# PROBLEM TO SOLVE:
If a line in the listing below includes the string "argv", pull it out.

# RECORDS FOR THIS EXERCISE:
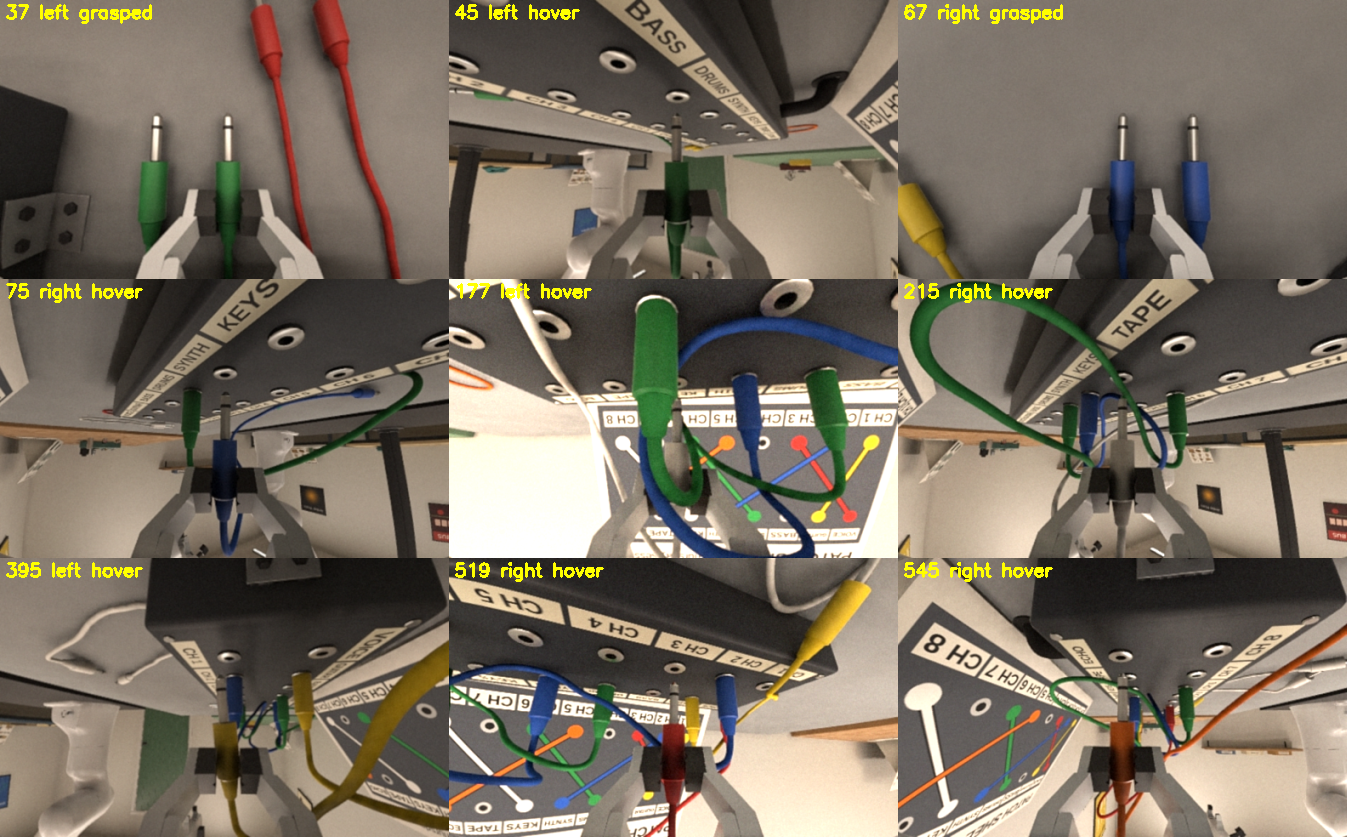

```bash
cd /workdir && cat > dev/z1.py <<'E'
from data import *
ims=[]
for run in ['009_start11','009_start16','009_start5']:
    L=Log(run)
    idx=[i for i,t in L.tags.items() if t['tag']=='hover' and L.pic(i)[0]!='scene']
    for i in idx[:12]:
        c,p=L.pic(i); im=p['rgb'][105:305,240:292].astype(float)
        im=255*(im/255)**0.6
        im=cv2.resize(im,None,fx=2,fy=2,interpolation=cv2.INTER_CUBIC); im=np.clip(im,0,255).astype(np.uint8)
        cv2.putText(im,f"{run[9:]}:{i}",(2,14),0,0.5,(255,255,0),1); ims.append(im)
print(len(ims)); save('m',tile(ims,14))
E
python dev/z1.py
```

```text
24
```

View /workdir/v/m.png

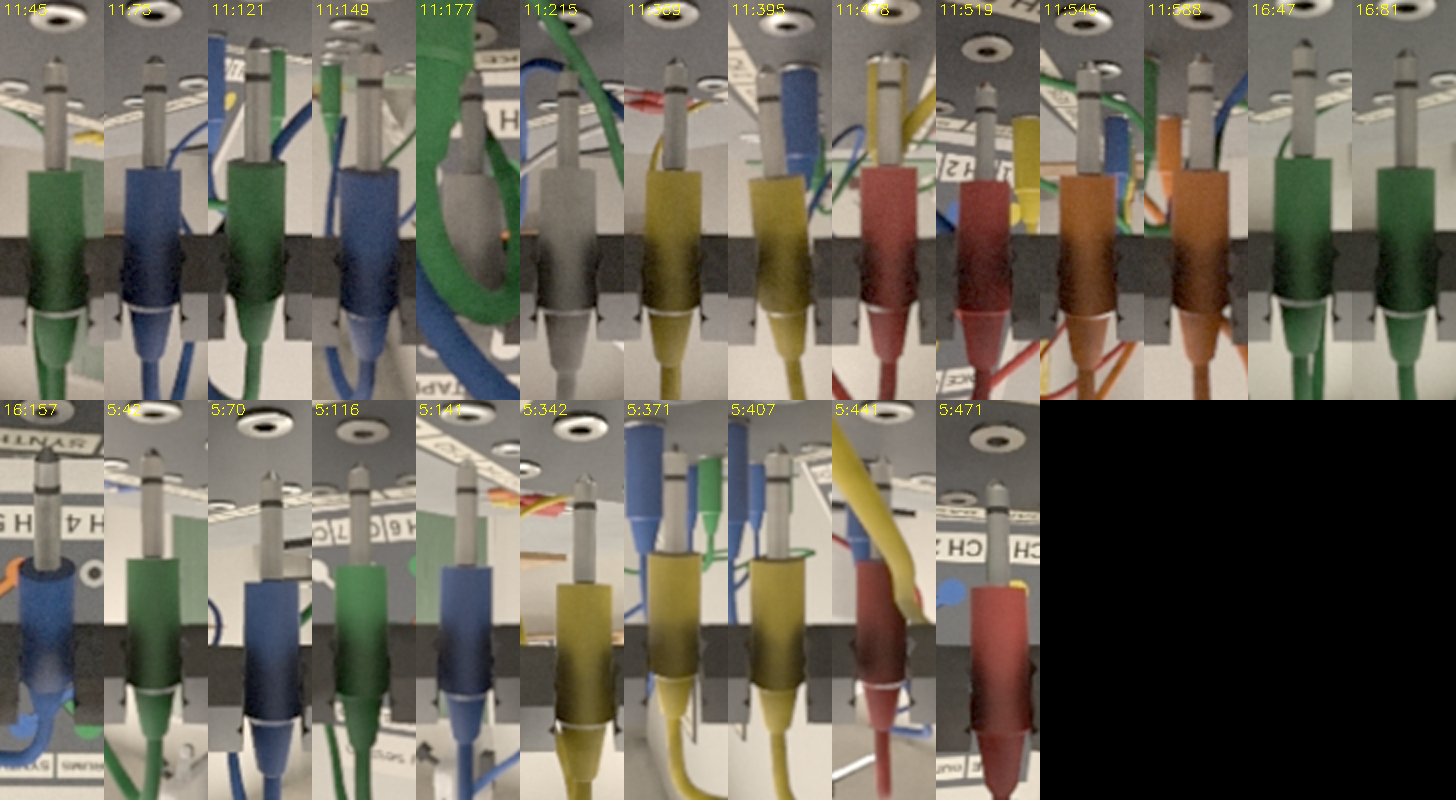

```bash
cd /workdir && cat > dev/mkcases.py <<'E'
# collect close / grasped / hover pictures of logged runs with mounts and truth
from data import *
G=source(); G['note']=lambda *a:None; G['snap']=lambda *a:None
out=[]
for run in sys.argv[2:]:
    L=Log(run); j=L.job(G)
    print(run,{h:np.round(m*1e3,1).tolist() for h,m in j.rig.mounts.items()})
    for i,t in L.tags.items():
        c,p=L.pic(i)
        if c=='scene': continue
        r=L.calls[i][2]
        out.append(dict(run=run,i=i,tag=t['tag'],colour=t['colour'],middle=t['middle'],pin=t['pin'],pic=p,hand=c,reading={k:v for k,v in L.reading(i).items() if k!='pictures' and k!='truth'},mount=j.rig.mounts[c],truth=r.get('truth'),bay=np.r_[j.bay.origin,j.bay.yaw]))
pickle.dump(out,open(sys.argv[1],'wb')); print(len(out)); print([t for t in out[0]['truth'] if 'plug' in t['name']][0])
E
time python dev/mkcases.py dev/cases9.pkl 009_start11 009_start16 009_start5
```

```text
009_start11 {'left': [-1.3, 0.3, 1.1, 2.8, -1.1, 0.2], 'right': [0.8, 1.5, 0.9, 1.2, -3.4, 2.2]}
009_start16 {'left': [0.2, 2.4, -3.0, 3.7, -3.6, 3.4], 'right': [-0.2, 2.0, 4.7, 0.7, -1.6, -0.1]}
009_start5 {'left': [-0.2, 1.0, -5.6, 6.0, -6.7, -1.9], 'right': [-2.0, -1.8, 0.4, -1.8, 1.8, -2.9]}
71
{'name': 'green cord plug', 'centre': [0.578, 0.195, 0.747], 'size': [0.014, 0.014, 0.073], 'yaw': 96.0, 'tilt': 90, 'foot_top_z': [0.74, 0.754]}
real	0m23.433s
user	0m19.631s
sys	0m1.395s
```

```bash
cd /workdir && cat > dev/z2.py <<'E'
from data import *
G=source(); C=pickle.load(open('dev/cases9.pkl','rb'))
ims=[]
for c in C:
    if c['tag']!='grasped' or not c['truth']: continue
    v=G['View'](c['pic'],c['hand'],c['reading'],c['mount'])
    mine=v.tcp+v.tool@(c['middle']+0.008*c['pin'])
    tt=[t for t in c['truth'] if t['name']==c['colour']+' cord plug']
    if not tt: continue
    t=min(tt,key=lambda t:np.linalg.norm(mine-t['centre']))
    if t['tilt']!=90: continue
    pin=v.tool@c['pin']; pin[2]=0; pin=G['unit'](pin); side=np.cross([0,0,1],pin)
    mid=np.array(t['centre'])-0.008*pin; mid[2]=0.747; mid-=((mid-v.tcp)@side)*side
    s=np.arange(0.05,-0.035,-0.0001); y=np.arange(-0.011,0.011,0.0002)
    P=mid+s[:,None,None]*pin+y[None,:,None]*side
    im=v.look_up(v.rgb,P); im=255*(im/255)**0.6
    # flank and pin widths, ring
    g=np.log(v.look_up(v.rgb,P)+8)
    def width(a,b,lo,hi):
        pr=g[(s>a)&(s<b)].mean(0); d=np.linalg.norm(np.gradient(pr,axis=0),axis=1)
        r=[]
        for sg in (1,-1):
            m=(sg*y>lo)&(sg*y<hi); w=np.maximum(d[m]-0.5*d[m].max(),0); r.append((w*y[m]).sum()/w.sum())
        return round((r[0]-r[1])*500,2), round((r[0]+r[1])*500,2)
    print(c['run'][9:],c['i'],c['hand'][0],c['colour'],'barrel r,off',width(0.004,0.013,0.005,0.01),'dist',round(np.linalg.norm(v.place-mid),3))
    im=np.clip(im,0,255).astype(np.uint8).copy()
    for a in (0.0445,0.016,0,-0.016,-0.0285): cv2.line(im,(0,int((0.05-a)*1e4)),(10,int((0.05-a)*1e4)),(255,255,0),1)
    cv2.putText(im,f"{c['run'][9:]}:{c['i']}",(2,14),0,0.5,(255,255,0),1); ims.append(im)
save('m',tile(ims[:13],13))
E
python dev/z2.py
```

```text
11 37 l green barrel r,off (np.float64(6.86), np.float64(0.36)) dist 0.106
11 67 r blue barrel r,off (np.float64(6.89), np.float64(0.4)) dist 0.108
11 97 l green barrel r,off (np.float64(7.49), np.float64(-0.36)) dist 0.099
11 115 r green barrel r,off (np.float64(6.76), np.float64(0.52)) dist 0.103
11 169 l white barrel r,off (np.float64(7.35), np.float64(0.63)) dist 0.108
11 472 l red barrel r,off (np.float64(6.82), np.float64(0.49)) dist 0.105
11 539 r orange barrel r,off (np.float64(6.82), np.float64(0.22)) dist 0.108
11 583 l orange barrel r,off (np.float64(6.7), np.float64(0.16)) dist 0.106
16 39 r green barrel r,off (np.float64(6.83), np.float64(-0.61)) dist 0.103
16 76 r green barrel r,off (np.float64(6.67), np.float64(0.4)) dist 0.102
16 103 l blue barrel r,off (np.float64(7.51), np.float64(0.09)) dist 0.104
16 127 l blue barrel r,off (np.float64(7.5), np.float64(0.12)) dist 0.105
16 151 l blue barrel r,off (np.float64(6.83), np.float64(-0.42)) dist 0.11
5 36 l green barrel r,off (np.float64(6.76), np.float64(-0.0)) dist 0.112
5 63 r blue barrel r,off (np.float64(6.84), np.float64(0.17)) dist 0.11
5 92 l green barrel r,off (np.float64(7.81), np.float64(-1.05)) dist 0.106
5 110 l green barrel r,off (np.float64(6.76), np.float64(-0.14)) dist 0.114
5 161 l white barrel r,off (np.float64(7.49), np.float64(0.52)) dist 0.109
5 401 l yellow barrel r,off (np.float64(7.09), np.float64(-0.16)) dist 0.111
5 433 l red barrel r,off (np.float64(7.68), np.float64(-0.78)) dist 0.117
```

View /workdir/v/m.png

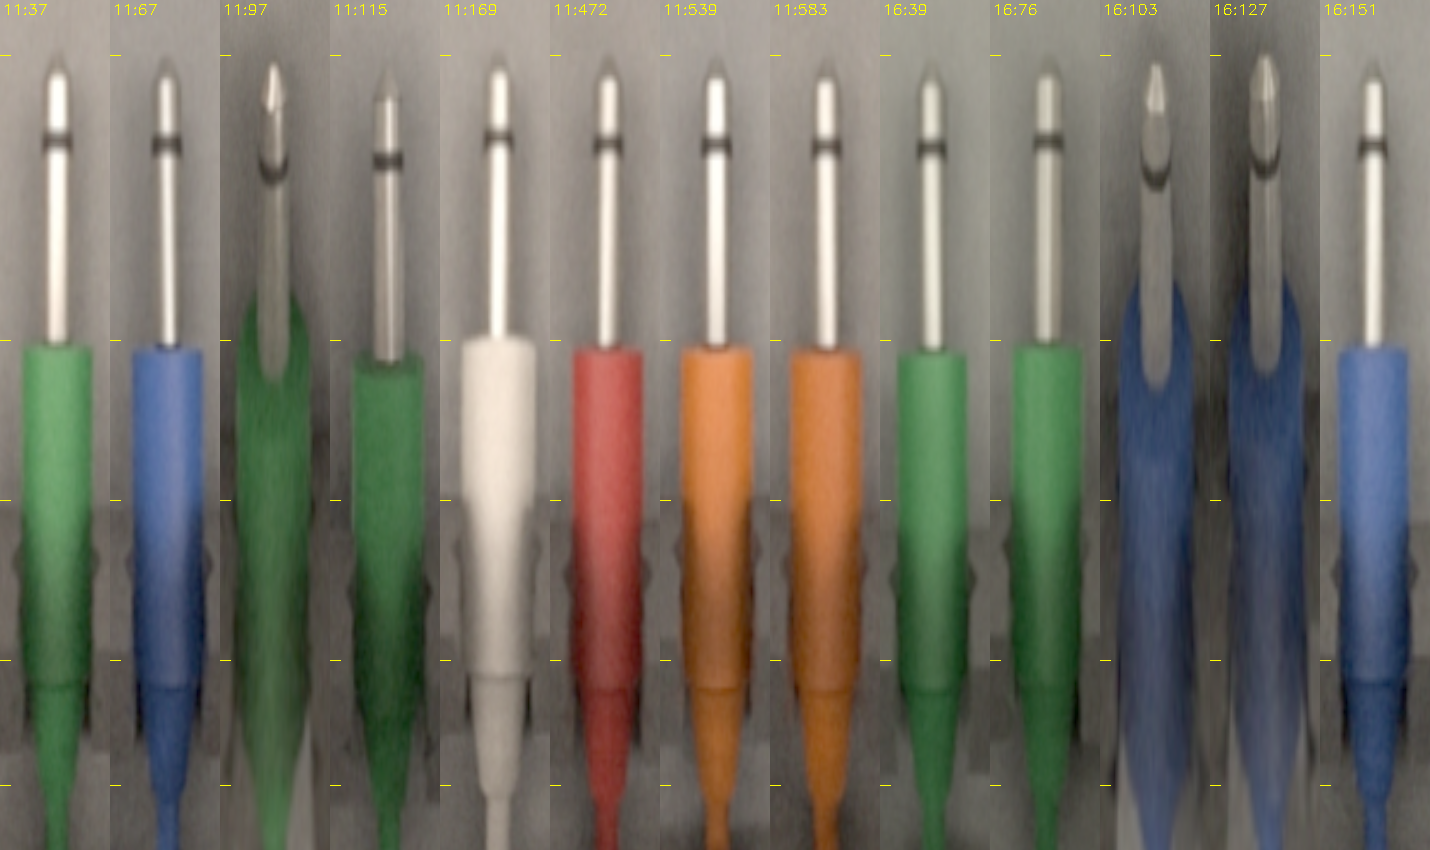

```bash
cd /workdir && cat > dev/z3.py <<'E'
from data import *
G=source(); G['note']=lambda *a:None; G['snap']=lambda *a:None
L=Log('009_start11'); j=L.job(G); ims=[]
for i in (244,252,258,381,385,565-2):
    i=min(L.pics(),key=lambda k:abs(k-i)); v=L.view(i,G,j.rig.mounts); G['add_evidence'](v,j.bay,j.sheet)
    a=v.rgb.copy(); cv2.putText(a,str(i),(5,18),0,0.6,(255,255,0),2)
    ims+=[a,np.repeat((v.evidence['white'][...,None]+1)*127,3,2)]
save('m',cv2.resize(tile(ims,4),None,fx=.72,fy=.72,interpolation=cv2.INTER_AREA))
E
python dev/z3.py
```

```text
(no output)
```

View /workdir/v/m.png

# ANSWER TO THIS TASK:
for run in sys.argv[2:]:
pickle.dump(out,open(sys.argv[1],'wb')); print(len(out)); print([t for t in out[0]['truth'] if 'plug' in t['name']][0])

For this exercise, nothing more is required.